Sono 100mila i camici bianchi in tutta Europa che vengono seguiti dagli avvocati e dagli oltre mille consulenti che fanno parte del gruppo. L’ attività è cominciata poco più di 20 anni fa, quando ancora era al centro dell’attenzione la questione dei medici ex specializzandi che tra il 1978 e il 1993 non avevano ricevuto la borsa di studio prevista dalle direttive europee per il lavoro svolto. A questi professionisti si sono aggiunti successivamente quelli che hanno preso parte ad un corso di specializzazione tra il 1994 e il 2006, ricevendo in questo caso una borsa di studio incompleta.

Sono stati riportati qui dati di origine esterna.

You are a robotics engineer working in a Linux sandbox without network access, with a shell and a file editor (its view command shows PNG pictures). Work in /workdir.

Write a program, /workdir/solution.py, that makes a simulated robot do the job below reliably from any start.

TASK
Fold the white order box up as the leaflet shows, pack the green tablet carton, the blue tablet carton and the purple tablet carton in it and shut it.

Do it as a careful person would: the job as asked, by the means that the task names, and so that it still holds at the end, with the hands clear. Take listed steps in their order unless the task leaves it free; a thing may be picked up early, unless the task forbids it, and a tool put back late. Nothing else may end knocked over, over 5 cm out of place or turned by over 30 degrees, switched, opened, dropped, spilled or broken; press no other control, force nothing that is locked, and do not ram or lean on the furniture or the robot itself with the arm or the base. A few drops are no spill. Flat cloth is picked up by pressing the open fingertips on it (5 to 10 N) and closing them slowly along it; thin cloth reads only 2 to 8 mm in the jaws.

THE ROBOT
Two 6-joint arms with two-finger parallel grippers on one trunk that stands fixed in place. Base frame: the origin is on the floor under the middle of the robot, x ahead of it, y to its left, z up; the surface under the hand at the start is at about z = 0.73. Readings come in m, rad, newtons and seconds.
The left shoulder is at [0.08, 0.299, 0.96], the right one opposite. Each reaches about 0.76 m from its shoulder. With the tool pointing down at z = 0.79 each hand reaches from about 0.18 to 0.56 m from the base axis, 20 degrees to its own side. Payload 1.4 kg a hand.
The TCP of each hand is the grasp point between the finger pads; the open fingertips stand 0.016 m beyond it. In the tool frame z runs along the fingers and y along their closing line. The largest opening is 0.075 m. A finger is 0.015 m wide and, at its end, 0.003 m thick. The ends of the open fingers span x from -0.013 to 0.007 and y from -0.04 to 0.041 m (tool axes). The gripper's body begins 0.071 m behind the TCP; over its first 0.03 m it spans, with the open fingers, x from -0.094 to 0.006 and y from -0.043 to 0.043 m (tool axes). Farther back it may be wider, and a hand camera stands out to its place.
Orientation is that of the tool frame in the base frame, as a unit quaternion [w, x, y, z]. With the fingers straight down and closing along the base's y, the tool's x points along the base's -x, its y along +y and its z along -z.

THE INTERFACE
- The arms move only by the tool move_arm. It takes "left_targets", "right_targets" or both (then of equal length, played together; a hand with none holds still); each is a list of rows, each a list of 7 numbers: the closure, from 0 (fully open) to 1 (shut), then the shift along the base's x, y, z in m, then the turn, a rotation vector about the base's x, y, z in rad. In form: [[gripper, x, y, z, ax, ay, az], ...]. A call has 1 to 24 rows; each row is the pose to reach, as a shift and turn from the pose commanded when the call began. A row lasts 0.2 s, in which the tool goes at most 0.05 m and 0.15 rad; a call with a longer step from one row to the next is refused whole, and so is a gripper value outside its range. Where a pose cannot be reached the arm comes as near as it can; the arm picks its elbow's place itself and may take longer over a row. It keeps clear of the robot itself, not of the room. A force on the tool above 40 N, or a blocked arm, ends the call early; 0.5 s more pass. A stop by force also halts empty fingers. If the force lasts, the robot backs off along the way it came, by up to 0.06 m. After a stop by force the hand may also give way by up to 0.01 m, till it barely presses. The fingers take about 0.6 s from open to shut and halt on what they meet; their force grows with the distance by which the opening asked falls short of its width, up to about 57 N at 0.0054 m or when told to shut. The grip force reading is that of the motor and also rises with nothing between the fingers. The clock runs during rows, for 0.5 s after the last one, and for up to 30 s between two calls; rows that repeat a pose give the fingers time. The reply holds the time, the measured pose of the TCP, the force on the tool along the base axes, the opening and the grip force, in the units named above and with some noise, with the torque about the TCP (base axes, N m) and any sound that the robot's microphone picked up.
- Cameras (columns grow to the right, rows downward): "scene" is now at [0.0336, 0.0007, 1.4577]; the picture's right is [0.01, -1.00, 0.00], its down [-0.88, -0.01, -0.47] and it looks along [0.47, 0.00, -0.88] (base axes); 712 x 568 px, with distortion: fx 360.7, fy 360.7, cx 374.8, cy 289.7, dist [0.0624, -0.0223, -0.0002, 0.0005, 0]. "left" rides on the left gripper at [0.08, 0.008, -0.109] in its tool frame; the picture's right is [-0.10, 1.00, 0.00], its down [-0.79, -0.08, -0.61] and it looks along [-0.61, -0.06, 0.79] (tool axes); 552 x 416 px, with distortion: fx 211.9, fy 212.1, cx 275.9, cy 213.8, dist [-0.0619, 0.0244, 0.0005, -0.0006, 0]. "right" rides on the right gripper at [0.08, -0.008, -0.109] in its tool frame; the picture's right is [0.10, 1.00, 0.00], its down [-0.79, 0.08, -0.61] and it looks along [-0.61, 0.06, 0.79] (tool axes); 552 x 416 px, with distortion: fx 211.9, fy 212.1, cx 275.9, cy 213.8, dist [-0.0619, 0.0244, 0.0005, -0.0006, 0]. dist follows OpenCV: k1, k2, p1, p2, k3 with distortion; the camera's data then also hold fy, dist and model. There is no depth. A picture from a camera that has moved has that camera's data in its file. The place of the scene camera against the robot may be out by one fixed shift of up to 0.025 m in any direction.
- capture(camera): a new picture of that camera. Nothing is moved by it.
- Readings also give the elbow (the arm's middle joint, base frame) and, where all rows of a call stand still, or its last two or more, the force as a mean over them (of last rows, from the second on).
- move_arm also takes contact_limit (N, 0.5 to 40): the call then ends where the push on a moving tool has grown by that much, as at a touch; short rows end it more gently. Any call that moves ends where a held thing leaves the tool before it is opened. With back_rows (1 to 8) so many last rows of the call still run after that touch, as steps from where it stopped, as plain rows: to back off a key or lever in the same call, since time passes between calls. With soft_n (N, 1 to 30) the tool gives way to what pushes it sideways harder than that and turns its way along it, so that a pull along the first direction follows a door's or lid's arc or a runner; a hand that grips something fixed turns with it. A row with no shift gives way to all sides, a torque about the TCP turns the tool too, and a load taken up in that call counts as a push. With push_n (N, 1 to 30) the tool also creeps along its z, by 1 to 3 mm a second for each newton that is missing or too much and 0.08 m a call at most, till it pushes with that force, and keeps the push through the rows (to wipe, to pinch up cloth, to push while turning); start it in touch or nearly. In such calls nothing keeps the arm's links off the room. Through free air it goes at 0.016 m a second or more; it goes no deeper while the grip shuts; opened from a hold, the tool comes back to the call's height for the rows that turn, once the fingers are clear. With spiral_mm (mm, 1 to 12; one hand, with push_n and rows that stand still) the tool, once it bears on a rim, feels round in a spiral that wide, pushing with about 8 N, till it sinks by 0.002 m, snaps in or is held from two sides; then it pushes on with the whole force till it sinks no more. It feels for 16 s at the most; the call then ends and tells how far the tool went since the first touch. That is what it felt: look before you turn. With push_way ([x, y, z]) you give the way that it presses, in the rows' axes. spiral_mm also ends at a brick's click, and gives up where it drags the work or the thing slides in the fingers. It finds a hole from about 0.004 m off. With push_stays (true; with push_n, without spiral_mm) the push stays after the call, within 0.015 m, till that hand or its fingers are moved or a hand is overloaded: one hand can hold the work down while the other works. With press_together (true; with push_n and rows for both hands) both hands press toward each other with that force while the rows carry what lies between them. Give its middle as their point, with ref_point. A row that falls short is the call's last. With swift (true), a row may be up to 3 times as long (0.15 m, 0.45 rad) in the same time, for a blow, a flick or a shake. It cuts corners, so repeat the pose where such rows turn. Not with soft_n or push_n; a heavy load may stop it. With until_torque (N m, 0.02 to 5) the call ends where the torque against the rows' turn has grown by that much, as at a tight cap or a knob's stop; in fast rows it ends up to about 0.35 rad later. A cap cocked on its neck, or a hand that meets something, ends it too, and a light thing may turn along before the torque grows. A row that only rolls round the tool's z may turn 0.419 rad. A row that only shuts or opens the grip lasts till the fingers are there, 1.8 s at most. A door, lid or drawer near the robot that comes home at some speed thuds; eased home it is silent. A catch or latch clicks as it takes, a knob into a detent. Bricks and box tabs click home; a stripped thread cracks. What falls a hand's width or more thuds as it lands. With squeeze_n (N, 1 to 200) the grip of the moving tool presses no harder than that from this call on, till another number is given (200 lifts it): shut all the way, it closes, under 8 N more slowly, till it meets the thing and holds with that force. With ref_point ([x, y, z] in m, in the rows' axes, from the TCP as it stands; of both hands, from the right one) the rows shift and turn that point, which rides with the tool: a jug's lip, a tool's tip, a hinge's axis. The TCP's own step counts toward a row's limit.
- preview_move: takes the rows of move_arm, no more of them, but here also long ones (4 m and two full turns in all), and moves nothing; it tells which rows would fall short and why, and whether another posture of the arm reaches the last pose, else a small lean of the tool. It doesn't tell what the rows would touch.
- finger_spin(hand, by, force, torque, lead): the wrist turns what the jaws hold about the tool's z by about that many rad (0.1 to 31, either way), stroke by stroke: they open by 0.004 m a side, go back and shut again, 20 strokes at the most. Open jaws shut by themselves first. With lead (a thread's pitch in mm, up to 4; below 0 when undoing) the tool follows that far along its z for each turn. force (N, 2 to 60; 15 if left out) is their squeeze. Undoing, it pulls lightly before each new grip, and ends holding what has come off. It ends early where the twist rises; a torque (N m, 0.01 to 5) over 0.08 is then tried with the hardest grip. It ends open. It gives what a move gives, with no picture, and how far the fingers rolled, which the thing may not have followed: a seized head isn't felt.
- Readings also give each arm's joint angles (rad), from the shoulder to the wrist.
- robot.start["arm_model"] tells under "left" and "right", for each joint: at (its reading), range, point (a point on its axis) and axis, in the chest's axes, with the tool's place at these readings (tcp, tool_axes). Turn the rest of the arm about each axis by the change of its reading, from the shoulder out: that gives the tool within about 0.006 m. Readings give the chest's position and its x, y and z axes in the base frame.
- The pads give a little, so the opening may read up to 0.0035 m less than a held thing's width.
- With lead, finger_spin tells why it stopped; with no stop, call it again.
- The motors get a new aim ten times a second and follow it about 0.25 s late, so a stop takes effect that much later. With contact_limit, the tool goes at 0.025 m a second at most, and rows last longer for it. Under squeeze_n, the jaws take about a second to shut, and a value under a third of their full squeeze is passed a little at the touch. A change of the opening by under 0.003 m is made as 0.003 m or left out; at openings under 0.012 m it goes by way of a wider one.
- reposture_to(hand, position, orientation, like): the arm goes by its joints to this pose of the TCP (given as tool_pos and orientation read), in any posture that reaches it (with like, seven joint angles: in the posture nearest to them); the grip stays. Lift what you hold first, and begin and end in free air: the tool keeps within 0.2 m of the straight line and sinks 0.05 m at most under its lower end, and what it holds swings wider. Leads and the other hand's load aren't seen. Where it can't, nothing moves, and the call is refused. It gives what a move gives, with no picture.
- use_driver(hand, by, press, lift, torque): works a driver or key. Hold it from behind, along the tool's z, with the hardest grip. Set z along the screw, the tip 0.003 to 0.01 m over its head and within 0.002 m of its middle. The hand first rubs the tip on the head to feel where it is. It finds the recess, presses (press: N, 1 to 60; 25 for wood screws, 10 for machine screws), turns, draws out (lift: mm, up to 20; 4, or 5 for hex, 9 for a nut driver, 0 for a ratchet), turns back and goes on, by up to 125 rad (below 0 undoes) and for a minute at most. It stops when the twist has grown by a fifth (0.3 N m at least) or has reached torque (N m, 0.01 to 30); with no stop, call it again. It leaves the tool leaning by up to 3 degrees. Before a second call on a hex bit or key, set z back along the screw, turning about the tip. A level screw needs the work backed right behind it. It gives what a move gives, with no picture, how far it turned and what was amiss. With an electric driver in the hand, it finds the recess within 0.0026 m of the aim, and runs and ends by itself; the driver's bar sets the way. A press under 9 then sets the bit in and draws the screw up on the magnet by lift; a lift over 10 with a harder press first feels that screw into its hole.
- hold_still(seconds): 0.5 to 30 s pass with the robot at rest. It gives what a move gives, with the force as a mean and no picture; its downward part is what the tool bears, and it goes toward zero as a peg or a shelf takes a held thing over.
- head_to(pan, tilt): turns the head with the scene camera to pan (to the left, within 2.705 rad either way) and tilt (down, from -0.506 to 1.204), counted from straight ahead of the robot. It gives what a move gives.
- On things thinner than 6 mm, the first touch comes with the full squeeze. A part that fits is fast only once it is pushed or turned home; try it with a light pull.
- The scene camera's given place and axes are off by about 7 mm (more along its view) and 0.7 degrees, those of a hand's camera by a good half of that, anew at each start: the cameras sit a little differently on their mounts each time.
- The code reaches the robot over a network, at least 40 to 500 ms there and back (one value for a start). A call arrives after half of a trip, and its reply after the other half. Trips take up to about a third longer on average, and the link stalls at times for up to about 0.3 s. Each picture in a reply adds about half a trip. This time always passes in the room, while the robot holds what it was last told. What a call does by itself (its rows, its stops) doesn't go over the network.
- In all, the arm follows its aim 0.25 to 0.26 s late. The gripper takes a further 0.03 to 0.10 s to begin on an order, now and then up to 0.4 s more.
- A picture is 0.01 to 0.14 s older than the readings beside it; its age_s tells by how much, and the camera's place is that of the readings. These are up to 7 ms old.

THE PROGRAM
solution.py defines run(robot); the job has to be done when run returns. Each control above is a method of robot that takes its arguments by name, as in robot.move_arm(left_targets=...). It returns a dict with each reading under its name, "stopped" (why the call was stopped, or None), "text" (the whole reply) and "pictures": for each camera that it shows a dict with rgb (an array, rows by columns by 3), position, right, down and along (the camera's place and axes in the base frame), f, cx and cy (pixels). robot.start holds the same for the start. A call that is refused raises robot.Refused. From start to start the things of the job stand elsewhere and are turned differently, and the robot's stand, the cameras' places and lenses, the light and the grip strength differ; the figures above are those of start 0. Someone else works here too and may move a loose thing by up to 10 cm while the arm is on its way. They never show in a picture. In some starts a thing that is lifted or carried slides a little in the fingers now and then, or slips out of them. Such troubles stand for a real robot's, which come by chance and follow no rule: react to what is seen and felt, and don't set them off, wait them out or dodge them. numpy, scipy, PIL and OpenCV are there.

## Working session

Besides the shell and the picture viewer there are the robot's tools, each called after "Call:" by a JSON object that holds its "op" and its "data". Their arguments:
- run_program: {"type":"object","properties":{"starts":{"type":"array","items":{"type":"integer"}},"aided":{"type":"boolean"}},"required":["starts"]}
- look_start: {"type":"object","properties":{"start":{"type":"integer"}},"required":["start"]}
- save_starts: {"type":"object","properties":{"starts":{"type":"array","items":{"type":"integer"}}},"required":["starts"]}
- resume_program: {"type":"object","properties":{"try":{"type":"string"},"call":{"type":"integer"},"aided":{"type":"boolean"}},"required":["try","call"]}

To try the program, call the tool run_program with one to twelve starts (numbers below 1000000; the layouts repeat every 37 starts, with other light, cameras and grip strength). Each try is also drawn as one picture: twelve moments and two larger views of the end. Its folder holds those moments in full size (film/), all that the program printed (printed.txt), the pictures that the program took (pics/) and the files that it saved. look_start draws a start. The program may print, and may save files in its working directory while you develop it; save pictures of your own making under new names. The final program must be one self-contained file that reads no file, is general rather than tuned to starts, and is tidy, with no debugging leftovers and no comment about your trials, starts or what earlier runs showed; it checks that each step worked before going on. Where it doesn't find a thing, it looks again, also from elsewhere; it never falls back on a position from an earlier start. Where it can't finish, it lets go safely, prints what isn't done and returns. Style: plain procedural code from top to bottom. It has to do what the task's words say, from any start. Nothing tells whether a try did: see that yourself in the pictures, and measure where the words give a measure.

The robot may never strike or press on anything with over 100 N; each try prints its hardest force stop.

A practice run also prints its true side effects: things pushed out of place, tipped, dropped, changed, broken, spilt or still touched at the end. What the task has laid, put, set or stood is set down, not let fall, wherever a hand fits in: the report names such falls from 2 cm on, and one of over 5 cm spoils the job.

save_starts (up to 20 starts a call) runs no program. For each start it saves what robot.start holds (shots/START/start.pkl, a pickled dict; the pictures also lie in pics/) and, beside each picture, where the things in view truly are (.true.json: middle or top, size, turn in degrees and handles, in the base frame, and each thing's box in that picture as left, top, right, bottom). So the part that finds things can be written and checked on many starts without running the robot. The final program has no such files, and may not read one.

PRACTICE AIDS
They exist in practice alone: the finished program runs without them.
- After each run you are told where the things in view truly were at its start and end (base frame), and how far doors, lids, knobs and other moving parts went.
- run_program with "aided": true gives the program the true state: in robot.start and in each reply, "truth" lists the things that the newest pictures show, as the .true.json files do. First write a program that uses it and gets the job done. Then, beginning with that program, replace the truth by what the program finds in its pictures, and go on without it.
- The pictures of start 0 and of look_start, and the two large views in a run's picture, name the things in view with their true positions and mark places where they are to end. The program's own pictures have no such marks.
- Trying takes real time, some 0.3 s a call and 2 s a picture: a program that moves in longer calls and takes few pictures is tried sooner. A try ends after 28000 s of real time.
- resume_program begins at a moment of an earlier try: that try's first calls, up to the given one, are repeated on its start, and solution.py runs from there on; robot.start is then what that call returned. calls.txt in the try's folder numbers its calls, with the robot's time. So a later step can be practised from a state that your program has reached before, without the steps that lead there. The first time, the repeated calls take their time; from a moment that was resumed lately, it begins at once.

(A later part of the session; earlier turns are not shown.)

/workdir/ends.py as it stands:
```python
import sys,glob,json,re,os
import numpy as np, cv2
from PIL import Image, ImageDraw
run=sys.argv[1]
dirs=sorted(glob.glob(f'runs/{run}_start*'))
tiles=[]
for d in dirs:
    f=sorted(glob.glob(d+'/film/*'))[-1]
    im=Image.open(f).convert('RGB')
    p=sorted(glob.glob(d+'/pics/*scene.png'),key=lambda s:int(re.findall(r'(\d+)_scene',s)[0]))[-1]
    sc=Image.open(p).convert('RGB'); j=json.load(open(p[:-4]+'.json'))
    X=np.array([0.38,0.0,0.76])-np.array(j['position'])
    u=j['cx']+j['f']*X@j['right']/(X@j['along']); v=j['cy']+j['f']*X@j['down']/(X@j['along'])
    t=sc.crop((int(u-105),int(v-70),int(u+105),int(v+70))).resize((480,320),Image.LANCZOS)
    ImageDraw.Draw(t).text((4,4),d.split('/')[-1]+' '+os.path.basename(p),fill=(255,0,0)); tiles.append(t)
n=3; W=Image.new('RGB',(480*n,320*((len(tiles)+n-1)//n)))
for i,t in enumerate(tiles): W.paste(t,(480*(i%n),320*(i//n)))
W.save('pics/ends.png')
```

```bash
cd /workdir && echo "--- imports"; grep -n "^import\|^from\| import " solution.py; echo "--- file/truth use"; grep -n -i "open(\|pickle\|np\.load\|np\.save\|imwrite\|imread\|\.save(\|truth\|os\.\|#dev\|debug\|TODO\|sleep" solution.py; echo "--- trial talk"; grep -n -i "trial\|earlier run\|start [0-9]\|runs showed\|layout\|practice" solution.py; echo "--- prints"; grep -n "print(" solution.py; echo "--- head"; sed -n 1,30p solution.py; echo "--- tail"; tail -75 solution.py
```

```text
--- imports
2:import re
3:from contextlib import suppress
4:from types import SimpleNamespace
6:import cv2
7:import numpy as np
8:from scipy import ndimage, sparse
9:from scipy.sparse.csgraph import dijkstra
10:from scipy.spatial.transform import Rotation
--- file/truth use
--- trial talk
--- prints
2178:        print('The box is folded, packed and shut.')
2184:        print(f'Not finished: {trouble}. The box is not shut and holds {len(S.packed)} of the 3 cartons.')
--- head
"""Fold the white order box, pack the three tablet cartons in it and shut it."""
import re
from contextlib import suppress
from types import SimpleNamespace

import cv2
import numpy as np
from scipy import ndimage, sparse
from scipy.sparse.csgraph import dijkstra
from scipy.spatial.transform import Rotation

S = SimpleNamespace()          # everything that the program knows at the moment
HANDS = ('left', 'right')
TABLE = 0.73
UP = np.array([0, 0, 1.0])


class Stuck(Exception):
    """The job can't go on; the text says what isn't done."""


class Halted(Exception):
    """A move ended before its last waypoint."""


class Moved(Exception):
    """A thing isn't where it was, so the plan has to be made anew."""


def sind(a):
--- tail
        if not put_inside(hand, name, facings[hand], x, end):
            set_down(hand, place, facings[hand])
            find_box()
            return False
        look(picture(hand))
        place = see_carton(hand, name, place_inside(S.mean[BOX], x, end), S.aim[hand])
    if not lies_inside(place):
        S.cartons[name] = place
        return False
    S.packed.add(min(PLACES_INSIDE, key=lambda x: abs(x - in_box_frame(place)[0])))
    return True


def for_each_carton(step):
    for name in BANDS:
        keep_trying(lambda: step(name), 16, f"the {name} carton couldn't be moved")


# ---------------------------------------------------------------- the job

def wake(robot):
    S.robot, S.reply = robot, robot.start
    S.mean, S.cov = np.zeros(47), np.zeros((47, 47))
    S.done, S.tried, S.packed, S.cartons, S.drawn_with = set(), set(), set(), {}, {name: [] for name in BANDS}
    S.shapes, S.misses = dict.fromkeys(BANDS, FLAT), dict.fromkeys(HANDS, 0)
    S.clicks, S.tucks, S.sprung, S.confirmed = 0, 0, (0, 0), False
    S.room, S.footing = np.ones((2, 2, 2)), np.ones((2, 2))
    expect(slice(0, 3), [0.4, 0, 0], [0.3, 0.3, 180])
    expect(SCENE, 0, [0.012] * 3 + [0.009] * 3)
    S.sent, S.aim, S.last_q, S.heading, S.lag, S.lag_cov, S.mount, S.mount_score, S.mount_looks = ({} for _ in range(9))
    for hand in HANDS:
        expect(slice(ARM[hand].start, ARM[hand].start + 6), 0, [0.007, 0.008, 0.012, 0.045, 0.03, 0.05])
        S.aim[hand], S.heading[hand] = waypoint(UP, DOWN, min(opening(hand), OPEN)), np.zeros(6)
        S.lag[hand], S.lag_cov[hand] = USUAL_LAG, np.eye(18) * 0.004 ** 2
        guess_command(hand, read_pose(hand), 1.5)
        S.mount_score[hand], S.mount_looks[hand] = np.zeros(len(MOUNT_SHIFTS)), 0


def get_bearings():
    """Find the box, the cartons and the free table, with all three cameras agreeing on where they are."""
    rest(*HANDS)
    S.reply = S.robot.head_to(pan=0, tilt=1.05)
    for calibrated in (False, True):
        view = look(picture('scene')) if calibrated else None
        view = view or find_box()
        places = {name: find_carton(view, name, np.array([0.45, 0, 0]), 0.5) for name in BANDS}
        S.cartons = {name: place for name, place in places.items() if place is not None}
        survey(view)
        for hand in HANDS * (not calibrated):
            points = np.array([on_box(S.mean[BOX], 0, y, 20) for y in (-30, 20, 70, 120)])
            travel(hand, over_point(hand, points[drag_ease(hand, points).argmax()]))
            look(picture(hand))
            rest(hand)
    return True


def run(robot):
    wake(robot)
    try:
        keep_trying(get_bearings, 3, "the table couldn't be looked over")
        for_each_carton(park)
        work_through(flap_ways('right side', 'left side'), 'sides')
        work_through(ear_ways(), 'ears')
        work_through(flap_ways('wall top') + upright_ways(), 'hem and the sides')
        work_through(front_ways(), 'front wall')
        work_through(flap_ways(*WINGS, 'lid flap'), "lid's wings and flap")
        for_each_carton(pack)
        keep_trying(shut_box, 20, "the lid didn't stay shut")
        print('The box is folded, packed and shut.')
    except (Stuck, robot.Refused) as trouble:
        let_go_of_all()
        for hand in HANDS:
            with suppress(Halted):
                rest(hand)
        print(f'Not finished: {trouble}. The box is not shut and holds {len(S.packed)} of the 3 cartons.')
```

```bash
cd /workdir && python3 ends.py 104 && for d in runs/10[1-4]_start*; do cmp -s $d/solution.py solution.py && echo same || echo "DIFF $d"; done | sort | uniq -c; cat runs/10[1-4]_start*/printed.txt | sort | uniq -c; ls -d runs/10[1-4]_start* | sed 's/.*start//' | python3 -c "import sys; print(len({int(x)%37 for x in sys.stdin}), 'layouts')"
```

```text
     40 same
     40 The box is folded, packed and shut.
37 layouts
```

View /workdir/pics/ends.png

Entrambi questi filoni, sulla spinta delle azioni collettive organizzate proprio da Consulcesi, hanno portato i tribunali italiani a sviluppare una giurisprudenza sul tema che ha permesso ai medici ricorrenti di ottenere rimborsi per oltre 500 milioni di euro. Si tratta di una cifra che riguarda la sola Consulcesi e che è destinata ad aumentare fino a 5 miliardi di euro, in assenza di interventi a livello legislativo. Il know how sviluppato negli anni con gli ex specializzandi ha permesso a Consulcesi di assistere i camici bianchi anche nei casi di presunta malpractice su un altro problema molto sentito dalla categoria: quello dei turni masscranti di lavoro. Consulcesi raccoglie segnalazioni di violazioni della direttiva Ue 2003/88, applicata in Italia soltanto nel 2015 attraverso la legge 161.

Con la Finanziaria del 2008 l’Italia aveva escluso il personale sanitario dal diritto, riconosciuto ad ogni lavoratore, di non superare un tetto settimanale di 48 ore e godere di 11 ore di riposo tra un turno e l’altro. Il problema sembra essere, però, ad oggi tutt’altro che risolto e i medici continuano a fare ricorso per ottenere un risarcimento per la violazione della direttiva.